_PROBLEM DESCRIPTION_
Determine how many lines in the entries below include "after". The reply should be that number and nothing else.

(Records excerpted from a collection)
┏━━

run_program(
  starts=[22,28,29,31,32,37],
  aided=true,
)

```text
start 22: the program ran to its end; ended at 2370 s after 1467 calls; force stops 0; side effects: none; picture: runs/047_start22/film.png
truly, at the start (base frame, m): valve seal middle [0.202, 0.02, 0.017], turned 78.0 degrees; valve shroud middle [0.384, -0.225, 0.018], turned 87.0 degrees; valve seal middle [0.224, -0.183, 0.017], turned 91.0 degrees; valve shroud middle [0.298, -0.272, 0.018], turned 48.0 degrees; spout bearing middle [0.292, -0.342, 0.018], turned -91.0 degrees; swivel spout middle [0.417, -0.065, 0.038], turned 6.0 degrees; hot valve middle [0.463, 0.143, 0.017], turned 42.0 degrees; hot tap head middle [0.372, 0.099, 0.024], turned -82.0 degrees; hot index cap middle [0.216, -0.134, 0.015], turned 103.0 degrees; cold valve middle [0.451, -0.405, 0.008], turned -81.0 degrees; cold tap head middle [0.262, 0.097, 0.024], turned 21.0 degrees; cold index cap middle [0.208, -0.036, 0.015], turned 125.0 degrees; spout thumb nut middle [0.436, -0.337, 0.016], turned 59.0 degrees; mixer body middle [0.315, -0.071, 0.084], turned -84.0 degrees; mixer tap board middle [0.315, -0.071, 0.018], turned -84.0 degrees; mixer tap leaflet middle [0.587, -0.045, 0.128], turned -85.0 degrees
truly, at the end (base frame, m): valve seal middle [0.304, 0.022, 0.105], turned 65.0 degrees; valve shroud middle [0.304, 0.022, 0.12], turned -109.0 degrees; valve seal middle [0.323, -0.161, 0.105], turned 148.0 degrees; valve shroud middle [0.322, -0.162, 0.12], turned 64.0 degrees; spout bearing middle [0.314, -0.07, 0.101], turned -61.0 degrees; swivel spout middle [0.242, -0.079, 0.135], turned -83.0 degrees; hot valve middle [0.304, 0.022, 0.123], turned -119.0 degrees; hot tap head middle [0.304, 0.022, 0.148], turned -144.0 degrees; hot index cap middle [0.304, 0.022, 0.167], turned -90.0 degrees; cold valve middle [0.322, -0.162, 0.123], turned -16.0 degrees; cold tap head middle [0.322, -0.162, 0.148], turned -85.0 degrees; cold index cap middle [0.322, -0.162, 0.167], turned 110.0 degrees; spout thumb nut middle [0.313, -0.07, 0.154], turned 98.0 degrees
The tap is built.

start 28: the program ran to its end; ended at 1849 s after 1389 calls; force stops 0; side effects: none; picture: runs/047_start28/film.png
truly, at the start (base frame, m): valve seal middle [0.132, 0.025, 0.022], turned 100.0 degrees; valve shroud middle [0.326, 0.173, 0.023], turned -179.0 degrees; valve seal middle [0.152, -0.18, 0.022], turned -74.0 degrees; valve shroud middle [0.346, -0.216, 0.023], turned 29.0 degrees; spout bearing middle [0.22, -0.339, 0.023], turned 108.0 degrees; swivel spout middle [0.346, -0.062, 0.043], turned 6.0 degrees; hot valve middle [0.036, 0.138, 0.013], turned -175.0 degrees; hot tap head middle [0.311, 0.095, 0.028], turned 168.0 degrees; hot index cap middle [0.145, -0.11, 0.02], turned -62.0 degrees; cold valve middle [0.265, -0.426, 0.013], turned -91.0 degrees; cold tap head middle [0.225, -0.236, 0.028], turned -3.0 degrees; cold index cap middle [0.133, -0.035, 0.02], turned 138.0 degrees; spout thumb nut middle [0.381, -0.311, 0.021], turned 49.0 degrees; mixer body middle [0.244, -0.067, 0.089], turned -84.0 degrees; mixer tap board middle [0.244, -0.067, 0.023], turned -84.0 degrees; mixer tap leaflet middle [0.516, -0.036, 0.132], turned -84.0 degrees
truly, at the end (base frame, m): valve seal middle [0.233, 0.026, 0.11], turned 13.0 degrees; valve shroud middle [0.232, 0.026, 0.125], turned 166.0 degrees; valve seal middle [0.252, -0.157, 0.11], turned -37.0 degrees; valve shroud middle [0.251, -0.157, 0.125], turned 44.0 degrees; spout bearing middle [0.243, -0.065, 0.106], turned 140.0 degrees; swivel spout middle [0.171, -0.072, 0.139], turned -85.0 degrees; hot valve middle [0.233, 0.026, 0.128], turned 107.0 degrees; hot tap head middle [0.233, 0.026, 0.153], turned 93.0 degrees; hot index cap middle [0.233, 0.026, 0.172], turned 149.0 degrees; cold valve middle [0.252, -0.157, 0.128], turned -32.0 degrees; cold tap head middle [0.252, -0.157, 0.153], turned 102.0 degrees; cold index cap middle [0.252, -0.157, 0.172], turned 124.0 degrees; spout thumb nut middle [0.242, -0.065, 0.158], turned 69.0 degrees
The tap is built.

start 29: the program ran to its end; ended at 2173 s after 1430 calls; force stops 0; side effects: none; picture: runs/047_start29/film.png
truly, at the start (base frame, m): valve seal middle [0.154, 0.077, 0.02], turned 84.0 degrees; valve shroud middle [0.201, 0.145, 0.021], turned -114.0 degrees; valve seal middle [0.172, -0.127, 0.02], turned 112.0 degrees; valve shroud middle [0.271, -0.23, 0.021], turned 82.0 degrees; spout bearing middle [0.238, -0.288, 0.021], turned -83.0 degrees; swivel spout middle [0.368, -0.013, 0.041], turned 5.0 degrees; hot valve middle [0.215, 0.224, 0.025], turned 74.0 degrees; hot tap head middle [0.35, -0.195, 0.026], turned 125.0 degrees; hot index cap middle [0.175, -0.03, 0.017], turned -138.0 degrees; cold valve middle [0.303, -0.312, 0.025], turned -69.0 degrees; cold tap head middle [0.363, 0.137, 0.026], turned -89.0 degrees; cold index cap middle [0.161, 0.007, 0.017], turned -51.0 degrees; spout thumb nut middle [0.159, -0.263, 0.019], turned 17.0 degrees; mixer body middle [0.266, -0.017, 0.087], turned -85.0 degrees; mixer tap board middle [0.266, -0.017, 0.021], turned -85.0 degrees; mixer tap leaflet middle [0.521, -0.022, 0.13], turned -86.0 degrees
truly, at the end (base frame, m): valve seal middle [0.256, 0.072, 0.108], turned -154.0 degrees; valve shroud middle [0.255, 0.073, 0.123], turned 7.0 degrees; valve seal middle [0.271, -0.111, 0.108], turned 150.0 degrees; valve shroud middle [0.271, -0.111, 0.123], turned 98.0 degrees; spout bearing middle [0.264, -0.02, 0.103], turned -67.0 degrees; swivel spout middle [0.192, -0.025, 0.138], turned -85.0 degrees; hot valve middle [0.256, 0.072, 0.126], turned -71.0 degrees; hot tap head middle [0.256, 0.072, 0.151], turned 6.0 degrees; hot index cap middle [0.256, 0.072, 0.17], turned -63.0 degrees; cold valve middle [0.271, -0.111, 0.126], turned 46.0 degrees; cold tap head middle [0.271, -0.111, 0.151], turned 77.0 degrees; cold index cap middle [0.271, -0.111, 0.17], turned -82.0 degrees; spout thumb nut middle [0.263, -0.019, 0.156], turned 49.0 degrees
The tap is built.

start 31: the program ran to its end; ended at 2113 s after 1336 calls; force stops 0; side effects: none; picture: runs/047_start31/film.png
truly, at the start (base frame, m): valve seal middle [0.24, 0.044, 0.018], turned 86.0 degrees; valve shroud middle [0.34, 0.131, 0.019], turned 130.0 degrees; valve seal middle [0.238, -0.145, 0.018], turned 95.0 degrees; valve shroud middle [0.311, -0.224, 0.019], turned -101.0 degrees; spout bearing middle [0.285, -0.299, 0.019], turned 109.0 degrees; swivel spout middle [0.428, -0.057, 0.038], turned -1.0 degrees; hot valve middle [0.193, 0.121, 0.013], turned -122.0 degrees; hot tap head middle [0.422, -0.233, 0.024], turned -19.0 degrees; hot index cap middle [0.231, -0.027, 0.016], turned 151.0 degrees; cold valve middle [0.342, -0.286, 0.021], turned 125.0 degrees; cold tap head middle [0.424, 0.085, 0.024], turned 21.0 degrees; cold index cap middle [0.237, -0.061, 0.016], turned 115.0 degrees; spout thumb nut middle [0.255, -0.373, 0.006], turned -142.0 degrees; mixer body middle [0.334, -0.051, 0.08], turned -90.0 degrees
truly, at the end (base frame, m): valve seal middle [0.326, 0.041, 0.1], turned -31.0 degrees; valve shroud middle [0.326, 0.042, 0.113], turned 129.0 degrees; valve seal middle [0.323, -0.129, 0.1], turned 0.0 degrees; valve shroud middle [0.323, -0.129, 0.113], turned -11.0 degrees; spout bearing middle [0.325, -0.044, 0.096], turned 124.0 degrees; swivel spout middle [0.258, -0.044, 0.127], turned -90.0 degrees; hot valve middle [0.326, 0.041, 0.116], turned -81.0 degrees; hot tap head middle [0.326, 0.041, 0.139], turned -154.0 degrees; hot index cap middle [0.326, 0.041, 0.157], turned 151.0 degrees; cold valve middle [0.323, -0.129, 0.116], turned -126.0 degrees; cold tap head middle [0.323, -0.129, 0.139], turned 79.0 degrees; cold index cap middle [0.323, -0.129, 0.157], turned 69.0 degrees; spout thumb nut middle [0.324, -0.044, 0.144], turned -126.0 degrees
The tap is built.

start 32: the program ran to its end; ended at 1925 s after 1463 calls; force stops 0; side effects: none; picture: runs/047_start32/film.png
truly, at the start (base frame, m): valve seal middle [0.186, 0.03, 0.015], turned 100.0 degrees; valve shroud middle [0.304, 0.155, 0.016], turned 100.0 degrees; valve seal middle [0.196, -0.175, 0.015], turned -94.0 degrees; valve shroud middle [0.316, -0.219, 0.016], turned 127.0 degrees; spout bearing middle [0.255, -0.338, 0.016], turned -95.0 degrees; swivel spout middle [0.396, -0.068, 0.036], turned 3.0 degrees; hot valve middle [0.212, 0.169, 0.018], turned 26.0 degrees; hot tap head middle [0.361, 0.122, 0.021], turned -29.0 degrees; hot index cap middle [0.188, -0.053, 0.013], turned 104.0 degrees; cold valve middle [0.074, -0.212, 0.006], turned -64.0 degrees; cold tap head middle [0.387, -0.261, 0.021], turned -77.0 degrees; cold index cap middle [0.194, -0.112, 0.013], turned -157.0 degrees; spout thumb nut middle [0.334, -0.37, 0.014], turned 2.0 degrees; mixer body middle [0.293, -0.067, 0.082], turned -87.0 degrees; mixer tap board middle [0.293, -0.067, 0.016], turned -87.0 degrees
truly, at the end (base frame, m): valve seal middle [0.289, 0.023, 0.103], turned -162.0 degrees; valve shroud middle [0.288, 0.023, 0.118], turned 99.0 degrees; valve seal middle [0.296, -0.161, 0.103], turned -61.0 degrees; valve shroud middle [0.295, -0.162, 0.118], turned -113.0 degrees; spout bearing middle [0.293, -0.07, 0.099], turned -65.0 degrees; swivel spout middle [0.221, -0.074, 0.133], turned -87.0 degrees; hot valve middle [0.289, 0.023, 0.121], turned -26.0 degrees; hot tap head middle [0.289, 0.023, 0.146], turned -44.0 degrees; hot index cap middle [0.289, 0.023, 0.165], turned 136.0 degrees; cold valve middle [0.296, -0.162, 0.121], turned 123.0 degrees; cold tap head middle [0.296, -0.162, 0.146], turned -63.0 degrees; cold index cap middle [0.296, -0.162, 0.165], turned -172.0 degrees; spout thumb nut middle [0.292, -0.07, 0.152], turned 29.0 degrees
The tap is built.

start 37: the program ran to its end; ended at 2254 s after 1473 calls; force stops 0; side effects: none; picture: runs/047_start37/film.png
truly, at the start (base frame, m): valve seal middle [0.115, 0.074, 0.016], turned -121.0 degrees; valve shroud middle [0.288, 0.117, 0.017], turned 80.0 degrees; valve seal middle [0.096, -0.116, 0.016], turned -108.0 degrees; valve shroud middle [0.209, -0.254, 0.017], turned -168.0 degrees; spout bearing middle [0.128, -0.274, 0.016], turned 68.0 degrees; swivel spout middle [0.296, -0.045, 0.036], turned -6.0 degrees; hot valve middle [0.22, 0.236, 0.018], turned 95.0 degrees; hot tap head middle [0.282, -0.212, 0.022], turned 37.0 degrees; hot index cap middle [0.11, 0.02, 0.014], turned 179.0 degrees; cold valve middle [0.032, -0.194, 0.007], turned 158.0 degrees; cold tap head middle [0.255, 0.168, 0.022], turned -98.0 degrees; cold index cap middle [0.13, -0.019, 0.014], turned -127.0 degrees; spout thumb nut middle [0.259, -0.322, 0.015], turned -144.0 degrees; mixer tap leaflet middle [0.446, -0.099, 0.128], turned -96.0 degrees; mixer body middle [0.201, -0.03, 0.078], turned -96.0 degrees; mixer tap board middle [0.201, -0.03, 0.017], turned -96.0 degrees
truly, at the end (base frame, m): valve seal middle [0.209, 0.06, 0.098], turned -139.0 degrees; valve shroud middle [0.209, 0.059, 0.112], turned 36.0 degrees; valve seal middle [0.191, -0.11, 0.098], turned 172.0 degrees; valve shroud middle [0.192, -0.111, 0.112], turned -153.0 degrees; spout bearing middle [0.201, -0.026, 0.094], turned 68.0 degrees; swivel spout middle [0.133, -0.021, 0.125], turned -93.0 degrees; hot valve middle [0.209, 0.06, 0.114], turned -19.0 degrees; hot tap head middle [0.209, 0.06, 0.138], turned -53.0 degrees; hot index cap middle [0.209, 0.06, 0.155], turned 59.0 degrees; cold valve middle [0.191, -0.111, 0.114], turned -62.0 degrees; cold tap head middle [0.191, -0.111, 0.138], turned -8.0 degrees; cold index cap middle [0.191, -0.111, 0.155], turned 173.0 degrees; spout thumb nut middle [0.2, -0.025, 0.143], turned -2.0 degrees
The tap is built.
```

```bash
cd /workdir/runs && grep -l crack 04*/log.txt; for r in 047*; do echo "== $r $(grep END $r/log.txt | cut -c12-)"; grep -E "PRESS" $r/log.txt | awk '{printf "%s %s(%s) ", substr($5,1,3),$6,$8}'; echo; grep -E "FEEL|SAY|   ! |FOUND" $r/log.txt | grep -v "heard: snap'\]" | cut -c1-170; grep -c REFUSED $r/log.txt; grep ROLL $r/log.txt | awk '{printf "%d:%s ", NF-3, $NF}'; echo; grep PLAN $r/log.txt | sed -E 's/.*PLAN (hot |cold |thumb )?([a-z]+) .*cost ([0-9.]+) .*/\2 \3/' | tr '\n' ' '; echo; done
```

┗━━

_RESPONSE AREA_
6